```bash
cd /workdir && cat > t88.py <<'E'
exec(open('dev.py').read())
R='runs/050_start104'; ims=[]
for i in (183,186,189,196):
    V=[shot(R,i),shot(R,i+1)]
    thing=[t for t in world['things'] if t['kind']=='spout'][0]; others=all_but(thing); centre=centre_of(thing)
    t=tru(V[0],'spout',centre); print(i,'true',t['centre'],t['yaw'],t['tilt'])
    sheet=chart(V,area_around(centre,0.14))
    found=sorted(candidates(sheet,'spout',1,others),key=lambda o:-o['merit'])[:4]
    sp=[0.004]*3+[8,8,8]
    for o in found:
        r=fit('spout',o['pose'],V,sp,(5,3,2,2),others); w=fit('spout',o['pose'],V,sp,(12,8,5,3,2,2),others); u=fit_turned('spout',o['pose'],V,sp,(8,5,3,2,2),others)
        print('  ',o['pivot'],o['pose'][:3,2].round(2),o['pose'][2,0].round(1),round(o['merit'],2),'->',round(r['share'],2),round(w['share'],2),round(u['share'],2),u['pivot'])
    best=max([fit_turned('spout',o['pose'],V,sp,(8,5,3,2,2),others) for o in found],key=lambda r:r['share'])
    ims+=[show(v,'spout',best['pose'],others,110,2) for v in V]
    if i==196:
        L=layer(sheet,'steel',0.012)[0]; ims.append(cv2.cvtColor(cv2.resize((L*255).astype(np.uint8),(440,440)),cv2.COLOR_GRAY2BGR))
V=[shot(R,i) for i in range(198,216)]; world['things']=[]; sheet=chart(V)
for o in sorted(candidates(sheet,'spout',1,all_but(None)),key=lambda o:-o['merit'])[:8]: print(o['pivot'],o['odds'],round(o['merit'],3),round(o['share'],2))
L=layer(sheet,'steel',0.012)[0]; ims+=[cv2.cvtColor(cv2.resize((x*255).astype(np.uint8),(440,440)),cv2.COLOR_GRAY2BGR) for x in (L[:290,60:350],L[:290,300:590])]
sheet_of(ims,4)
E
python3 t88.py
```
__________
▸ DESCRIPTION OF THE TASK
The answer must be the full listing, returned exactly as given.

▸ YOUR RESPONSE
```bash
cd /workdir && cat > t88.py <<'E'
exec(open('dev.py').read())
R='runs/050_start104'; ims=[]
for i in (183,186,189,196):
    V=[shot(R,i),shot(R,i+1)]
    thing=[t for t in world['things'] if t['kind']=='spout'][0]; others=all_but(thing); centre=centre_of(thing)
    t=tru(V[0],'spout',centre); print(i,'true',t['centre'],t['yaw'],t['tilt'])
    sheet=chart(V,area_around(centre,0.14))
    found=sorted(candidates(sheet,'spout',1,others),key=lambda o:-o['merit'])[:4]
    sp=[0.004]*3+[8,8,8]
    for o in found:
        r=fit('spout',o['pose'],V,sp,(5,3,2,2),others); w=fit('spout',o['pose'],V,sp,(12,8,5,3,2,2),others); u=fit_turned('spout',o['pose'],V,sp,(8,5,3,2,2),others)
        print('  ',o['pivot'],o['pose'][:3,2].round(2),o['pose'][2,0].round(1),round(o['merit'],2),'->',round(r['share'],2),round(w['share'],2),round(u['share'],2),u['pivot'])
    best=max([fit_turned('spout',o['pose'],V,sp,(8,5,3,2,2),others) for o in found],key=lambda r:r['share'])
    ims+=[show(v,'spout',best['pose'],others,110,2) for v in V]
    if i==196:
        L=layer(sheet,'steel',0.012)[0]; ims.append(cv2.cvtColor(cv2.resize((L*255).astype(np.uint8),(440,440)),cv2.COLOR_GRAY2BGR))
V=[shot(R,i) for i in range(198,216)]; world['things']=[]; sheet=chart(V)
for o in sorted(candidates(sheet,'spout',1,all_but(None)),key=lambda o:-o['merit'])[:8]: print(o['pivot'],o['odds'],round(o['merit'],3),round(o['share'],2))
L=layer(sheet,'steel',0.012)[0]; ims+=[cv2.cvtColor(cv2.resize((x*255).astype(np.uint8),(440,440)),cv2.COLOR_GRAY2BGR) for x in (L[:290,60:350],L[:290,300:590])]
sheet_of(ims,4)
E
python3 t88.py
```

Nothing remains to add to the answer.